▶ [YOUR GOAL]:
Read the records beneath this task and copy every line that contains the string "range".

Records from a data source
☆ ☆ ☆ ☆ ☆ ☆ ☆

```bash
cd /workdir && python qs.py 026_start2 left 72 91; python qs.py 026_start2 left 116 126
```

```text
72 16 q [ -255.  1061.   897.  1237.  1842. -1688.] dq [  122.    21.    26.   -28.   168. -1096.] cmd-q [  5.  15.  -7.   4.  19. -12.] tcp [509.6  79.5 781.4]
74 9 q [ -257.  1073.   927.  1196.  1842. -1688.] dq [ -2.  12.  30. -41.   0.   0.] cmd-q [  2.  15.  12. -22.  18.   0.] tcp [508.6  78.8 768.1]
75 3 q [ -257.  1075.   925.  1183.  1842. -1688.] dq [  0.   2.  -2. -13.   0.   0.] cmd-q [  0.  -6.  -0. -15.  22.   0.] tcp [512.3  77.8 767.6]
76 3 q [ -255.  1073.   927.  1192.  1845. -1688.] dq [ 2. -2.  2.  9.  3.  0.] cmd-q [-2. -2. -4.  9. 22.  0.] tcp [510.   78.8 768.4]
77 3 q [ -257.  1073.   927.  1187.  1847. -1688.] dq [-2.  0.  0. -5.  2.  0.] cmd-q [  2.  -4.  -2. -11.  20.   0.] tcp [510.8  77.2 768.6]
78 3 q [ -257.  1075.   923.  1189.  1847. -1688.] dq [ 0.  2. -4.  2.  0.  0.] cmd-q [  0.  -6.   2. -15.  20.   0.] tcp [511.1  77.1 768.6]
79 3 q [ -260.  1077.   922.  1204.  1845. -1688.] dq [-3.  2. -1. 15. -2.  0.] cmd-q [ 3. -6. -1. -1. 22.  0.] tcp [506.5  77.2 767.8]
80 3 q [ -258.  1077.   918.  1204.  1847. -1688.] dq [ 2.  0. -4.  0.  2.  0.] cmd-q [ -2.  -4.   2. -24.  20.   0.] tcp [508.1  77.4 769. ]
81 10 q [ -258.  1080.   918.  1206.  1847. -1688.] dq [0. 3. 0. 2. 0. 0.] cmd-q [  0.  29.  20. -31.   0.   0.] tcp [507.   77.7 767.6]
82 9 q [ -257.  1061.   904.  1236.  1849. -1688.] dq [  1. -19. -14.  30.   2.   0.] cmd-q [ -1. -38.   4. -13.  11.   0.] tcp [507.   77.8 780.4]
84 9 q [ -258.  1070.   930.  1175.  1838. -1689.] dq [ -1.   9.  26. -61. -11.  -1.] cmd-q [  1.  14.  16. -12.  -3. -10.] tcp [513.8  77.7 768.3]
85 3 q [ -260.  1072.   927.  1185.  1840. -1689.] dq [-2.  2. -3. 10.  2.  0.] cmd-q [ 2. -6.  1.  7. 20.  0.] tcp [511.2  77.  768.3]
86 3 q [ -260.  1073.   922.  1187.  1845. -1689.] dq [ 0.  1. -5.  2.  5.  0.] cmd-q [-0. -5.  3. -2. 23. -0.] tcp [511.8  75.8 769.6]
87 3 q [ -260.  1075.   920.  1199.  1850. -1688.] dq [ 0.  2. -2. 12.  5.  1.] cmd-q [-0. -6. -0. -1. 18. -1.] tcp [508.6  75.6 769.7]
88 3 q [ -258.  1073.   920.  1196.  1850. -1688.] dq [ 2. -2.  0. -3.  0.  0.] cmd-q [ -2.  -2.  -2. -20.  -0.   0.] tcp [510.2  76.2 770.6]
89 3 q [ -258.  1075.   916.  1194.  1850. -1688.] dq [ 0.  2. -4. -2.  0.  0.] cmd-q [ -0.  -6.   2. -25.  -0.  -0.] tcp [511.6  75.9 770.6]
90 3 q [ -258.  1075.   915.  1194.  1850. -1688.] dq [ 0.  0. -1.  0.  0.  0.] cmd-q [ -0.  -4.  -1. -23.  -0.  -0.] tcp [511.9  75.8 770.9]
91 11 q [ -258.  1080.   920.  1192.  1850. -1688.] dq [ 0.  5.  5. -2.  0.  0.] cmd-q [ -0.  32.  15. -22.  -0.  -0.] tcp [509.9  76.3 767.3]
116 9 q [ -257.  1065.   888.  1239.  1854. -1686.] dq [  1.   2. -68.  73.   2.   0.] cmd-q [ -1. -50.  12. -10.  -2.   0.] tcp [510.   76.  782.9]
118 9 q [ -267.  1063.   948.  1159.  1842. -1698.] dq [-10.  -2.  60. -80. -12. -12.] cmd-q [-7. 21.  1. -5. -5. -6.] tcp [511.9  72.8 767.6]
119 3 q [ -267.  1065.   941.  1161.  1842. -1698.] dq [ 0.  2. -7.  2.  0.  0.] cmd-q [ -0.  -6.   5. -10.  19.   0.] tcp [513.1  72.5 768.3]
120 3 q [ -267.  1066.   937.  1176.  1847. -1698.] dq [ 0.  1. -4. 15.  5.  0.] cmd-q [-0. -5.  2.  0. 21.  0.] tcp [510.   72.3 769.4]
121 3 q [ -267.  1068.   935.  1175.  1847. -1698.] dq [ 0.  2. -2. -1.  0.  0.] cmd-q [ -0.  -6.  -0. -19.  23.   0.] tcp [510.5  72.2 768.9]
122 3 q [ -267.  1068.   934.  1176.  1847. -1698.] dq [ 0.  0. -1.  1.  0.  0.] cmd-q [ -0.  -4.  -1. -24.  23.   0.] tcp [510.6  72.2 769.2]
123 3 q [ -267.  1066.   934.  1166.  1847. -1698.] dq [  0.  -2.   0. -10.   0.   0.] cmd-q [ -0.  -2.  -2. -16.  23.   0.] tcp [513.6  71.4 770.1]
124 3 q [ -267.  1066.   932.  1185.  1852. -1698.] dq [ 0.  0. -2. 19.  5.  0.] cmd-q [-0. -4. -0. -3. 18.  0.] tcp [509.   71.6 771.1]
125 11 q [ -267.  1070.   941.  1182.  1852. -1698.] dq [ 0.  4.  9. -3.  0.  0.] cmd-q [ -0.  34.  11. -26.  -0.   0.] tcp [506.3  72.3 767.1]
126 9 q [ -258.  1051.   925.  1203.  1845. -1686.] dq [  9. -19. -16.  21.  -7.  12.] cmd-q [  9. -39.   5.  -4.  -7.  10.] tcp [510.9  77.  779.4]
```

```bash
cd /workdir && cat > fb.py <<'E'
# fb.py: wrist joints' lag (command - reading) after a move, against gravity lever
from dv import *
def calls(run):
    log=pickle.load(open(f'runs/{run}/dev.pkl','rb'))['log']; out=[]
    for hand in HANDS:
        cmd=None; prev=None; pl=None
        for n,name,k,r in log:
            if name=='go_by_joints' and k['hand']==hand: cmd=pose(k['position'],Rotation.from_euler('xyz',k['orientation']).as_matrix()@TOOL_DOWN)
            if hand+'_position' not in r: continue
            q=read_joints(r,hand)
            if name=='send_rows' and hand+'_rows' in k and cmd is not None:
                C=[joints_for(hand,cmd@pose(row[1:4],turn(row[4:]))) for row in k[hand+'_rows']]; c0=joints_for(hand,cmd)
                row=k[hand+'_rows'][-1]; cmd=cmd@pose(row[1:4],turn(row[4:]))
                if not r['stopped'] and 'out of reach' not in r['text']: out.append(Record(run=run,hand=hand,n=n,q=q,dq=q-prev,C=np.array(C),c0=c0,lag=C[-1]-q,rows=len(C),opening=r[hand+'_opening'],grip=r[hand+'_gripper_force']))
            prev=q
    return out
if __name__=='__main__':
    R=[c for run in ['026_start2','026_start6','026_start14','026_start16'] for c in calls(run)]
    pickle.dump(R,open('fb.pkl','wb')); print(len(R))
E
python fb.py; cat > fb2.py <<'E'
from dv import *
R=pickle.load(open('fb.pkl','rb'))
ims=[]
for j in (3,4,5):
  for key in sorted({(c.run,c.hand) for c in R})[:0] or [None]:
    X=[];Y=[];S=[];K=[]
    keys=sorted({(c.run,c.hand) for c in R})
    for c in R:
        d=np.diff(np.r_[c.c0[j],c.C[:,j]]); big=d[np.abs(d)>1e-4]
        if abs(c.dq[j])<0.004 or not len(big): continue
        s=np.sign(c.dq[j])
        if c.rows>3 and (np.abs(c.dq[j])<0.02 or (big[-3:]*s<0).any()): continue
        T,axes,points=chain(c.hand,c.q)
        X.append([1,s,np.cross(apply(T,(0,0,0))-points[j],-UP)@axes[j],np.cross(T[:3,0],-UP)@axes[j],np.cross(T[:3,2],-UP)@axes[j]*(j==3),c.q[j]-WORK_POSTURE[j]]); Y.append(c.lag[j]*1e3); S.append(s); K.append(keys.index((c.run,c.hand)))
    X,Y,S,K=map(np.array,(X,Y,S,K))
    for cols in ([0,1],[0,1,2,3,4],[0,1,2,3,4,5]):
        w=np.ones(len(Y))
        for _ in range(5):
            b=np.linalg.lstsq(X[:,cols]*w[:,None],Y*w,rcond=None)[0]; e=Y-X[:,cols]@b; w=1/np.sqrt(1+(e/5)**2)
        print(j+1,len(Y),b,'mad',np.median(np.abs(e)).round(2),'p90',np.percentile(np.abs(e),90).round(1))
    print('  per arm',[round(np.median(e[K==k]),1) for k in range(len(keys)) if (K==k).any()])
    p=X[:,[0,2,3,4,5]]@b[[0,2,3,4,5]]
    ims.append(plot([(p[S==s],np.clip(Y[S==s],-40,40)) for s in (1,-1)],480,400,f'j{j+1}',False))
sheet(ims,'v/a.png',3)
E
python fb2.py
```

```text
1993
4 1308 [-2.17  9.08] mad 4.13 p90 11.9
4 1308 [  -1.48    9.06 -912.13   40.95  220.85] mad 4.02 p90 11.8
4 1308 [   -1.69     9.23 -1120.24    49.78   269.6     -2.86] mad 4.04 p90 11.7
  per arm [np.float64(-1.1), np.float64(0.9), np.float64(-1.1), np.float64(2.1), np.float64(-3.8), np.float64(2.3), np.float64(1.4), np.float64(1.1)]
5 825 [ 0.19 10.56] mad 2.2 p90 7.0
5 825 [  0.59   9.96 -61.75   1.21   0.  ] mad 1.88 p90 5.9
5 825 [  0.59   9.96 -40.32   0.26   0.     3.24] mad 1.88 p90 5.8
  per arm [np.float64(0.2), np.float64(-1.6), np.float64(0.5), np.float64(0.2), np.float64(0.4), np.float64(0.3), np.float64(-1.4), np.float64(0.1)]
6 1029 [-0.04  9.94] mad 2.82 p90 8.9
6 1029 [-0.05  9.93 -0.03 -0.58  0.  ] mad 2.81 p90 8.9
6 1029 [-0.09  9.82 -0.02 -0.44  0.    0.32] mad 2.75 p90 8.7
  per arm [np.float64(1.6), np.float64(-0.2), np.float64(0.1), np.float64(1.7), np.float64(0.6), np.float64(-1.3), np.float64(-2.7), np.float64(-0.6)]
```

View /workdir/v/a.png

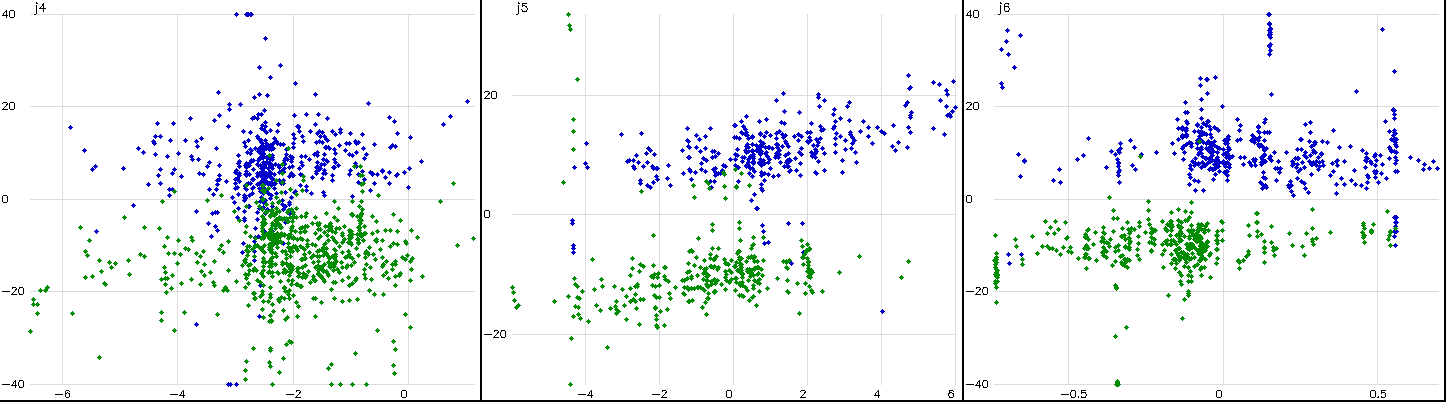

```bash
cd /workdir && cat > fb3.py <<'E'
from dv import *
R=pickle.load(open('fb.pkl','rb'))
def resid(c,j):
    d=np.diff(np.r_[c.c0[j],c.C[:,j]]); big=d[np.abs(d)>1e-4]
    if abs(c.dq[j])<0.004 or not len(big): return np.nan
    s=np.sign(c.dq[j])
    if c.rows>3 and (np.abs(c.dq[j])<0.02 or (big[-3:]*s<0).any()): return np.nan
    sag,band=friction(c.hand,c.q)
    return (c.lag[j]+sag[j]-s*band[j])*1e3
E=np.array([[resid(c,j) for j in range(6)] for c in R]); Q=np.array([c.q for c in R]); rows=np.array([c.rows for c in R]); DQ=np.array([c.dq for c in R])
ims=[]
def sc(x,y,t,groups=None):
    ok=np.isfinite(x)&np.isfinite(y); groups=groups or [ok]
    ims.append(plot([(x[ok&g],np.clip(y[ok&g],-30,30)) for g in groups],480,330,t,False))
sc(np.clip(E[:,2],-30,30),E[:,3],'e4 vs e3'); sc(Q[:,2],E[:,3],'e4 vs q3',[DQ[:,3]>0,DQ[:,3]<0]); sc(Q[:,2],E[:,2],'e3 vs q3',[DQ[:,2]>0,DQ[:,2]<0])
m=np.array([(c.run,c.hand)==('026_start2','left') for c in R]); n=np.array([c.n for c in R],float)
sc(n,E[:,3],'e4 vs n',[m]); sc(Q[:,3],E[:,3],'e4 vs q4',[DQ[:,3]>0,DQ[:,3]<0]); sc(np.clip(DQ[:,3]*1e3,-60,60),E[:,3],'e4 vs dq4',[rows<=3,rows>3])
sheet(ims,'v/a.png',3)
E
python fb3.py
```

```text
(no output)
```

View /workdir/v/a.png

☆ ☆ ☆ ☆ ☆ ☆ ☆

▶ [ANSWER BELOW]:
        for _ in range(5):
    print('  per arm',[round(np.median(e[K==k]),1) for k in range(len(keys)) if (K==k).any()])
E=np.array([[resid(c,j) for j in range(6)] for c in R]); Q=np.array([c.q for c in R]); rows=np.array([c.rows for c in R]); DQ=np.array([c.dq for c in R])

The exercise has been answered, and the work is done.